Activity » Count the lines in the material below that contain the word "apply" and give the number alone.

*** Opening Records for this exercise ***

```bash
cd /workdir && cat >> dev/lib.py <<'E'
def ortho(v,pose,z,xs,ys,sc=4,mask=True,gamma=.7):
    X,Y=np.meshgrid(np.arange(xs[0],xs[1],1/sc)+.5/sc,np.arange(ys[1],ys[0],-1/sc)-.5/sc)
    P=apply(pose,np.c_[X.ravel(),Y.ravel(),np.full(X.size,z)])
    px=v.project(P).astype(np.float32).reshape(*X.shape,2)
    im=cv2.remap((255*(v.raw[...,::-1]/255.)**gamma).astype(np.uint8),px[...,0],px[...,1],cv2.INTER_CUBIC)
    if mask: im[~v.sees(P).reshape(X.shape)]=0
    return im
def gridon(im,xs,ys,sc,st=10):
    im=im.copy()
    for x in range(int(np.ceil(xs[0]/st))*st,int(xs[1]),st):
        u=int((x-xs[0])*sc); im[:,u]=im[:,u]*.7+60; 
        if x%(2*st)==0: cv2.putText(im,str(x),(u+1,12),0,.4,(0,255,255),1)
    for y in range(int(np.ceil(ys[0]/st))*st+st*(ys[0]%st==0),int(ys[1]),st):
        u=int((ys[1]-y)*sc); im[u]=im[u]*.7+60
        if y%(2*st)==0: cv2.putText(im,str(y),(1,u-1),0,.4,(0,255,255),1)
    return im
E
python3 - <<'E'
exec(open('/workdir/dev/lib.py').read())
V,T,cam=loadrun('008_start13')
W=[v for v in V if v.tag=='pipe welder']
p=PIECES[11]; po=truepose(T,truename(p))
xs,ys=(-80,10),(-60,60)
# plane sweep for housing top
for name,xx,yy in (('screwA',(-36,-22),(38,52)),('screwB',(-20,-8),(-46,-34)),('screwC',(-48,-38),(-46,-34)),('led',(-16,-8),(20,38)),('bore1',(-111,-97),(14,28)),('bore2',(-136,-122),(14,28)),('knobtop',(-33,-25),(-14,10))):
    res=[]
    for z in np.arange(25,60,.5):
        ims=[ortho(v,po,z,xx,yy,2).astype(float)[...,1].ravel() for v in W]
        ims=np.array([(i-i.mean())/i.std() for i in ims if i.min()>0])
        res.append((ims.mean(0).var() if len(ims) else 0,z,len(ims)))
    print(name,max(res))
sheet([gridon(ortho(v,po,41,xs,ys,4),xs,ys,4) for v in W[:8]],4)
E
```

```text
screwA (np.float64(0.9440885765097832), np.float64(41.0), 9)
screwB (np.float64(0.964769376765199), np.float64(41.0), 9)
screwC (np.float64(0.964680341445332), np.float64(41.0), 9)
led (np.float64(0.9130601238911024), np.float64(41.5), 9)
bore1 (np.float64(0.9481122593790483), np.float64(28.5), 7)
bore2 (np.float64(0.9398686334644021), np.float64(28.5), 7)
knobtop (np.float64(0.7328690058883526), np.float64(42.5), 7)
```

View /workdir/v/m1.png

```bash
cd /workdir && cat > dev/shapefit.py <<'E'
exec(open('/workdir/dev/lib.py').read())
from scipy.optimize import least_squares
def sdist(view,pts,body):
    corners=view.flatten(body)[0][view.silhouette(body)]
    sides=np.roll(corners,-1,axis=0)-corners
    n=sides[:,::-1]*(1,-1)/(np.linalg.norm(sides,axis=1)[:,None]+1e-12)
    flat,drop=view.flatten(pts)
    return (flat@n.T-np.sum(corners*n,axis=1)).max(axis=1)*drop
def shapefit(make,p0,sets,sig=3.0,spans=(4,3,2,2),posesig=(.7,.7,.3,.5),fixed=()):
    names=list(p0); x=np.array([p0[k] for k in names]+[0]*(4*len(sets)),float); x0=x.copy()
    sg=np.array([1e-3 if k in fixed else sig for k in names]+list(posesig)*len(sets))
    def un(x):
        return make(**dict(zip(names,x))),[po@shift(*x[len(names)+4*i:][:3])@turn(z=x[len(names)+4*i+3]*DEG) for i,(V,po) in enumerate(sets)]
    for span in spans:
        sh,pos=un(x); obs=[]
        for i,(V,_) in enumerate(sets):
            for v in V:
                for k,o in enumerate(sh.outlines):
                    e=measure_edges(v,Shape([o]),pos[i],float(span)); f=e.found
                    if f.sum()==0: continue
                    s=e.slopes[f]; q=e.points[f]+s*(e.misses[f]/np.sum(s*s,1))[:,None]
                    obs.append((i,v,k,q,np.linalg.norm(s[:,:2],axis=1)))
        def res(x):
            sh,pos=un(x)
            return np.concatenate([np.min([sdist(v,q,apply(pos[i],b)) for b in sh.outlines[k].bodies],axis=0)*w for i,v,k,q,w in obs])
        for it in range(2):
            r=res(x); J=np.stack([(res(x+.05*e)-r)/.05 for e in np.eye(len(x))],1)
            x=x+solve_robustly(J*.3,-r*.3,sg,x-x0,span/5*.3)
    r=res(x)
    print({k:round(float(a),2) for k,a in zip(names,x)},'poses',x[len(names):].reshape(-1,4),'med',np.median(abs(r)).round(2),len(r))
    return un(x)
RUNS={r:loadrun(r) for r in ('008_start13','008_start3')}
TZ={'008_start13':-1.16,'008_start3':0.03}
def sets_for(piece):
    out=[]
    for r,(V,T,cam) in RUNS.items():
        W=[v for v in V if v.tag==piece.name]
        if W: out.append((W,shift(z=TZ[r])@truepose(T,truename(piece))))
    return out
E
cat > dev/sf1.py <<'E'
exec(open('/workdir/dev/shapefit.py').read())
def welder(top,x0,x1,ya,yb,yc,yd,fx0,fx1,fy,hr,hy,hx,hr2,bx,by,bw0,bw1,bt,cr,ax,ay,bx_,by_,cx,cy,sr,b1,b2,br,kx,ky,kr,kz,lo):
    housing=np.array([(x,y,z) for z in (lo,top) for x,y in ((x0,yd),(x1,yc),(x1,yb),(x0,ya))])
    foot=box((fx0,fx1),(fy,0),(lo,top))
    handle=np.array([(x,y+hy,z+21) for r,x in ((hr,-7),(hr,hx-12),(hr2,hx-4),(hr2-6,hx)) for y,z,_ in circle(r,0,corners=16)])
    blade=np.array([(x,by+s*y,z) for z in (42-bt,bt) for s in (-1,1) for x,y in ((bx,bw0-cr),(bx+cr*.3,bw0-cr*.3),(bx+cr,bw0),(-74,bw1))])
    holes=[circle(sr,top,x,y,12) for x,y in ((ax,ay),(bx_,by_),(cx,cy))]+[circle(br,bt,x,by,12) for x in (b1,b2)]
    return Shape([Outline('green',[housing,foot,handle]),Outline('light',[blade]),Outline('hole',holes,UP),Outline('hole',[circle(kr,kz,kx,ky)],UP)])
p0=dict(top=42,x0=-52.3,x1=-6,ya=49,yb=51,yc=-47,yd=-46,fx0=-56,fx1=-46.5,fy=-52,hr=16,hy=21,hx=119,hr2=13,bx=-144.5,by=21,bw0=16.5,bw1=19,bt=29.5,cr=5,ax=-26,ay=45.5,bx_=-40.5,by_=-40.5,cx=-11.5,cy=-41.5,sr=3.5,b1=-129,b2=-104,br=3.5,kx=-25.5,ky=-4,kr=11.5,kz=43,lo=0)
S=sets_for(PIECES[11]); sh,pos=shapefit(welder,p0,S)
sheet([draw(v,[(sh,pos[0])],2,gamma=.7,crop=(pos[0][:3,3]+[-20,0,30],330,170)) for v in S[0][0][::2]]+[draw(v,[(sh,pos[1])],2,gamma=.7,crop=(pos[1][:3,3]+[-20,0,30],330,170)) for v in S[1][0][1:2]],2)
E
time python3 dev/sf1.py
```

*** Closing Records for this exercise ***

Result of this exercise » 2